Maybe; but it's been ages since I've seen a swiped card transaction go that slow, and the card swipe uses the same card reader hardware, the same network technology, and the same "and so".


As far as I know US banks use the same chip standard as European banks (EMV) and in some countries those transactions are pretty fast (in others less so).

The card swipe doesn't use the same reader hardware as the chip reading (well, it is in the device) and there is more processing going on with more round trips to the bank if using the chip. Likely different parts of the software are used both at the reader and the bank as well.


Does it? I don't recall it being much faster in Ireland or The Netherlands.

They do have the nifty portable readers, though.


>They do have the nifty portable readers, though.

Canada has them, too, and they're great at restaurants. Great for tipping since they just hand you the device at that point with common percentage options on screen (or the option to customize it).

The American experience of server collects your card, comes back with two receipts, mental arithmetic to figure out the tip, write it down on the receipt, hand the receipt back, and server types in the tip amount just seems clunky in comparison.
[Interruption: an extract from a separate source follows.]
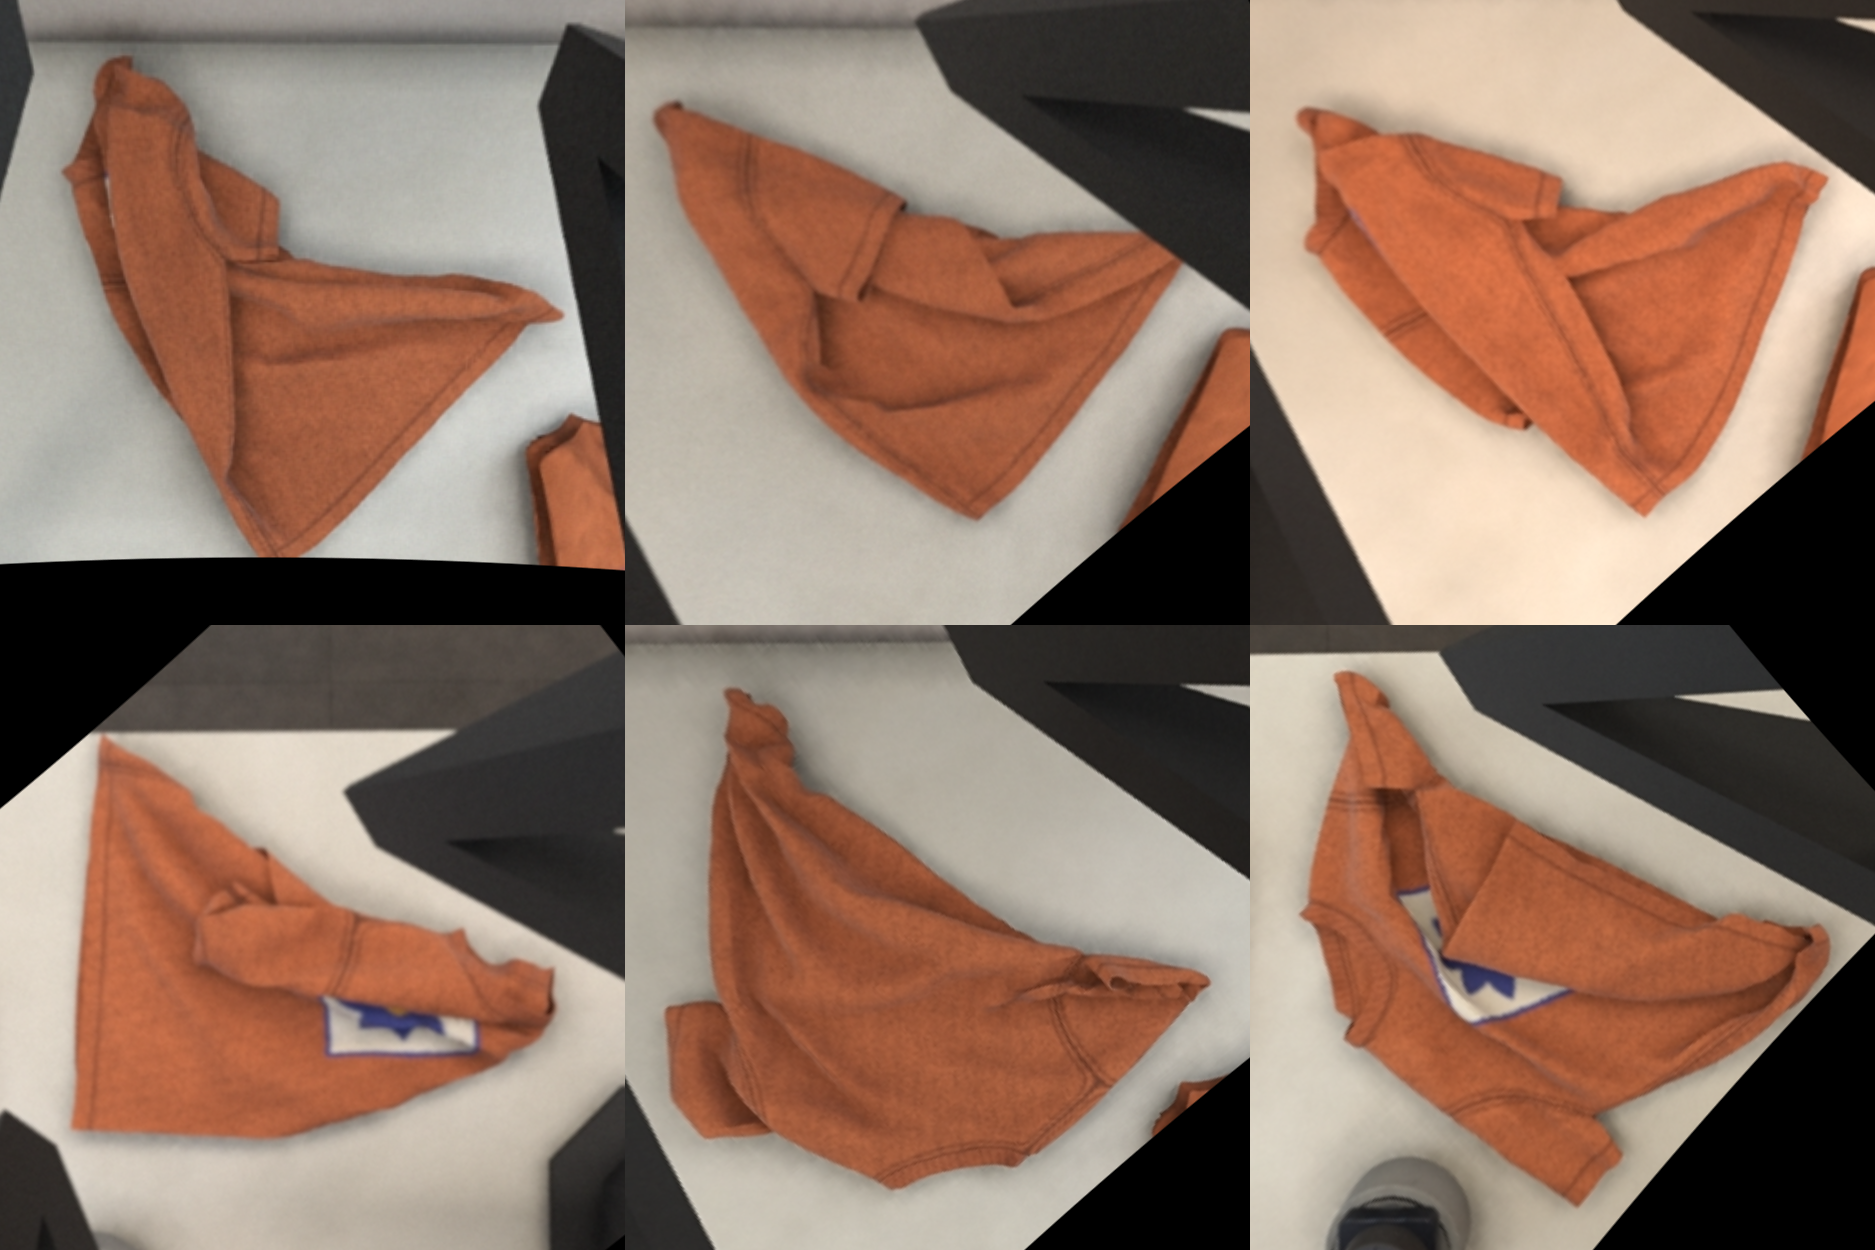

In general, though, I carry cash for tips since I know those probably won't be taxed.


Clunky and also unsafe. So easy for your card to be skimmed this way.

Always amusing to see confused Americans in Canadian restaurants, though.


Maybe. I don't own a US card but heard of such stories.

But I can tell you that my German card is quite slow in Germany (not as slow as US transaction though) but blazingly fast in Sweden, Denmark, or France.